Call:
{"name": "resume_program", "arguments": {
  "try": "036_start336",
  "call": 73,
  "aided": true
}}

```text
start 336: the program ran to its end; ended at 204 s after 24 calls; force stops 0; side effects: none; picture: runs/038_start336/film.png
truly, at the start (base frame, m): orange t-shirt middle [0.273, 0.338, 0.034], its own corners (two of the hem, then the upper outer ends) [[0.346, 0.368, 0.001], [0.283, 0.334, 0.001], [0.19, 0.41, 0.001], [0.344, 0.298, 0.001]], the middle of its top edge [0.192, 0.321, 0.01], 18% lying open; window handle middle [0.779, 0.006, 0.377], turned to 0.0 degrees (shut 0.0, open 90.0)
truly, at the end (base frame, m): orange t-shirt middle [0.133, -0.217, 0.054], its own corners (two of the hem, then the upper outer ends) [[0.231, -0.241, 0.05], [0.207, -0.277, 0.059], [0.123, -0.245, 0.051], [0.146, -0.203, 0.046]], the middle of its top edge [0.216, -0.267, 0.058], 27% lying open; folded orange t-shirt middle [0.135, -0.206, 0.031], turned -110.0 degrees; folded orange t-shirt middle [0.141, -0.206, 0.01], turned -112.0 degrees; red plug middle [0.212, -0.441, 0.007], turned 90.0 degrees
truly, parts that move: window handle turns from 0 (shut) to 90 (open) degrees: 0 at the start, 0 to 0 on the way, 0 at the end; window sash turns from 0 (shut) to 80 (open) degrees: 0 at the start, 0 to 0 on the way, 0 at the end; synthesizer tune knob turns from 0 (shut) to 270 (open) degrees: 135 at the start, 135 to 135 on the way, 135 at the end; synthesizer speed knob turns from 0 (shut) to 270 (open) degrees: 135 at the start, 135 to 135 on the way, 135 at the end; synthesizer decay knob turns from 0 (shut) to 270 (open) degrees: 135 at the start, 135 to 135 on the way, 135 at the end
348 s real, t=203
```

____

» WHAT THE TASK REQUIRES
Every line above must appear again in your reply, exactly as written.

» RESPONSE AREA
Call:
{"name": "resume_program", "arguments": {
  "try": "036_start336",
  "call": 73,
  "aided": true
}}

```text
start 336: the program ran to its end; ended at 204 s after 24 calls; force stops 0; side effects: none; picture: runs/038_start336/film.png
truly, at the start (base frame, m): orange t-shirt middle [0.273, 0.338, 0.034], its own corners (two of the hem, then the upper outer ends) [[0.346, 0.368, 0.001], [0.283, 0.334, 0.001], [0.19, 0.41, 0.001], [0.344, 0.298, 0.001]], the middle of its top edge [0.192, 0.321, 0.01], 18% lying open; window handle middle [0.779, 0.006, 0.377], turned to 0.0 degrees (shut 0.0, open 90.0)
truly, at the end (base frame, m): orange t-shirt middle [0.133, -0.217, 0.054], its own corners (two of the hem, then the upper outer ends) [[0.231, -0.241, 0.05], [0.207, -0.277, 0.059], [0.123, -0.245, 0.051], [0.146, -0.203, 0.046]], the middle of its top edge [0.216, -0.267, 0.058], 27% lying open; folded orange t-shirt middle [0.135, -0.206, 0.031], turned -110.0 degrees; folded orange t-shirt middle [0.141, -0.206, 0.01], turned -112.0 degrees; red plug middle [0.212, -0.441, 0.007], turned 90.0 degrees
truly, parts that move: window handle turns from 0 (shut) to 90 (open) degrees: 0 at the start, 0 to 0 on the way, 0 at the end; window sash turns from 0 (shut) to 80 (open) degrees: 0 at the start, 0 to 0 on the way, 0 at the end; synthesizer tune knob turns from 0 (shut) to 270 (open) degrees: 135 at the start, 135 to 135 on the way, 135 at the end; synthesizer speed knob turns from 0 (shut) to 270 (open) degrees: 135 at the start, 135 to 135 on the way, 135 at the end; synthesizer decay knob turns from 0 (shut) to 270 (open) degrees: 135 at the start, 135 to 135 on the way, 135 at the end
348 s real, t=203
```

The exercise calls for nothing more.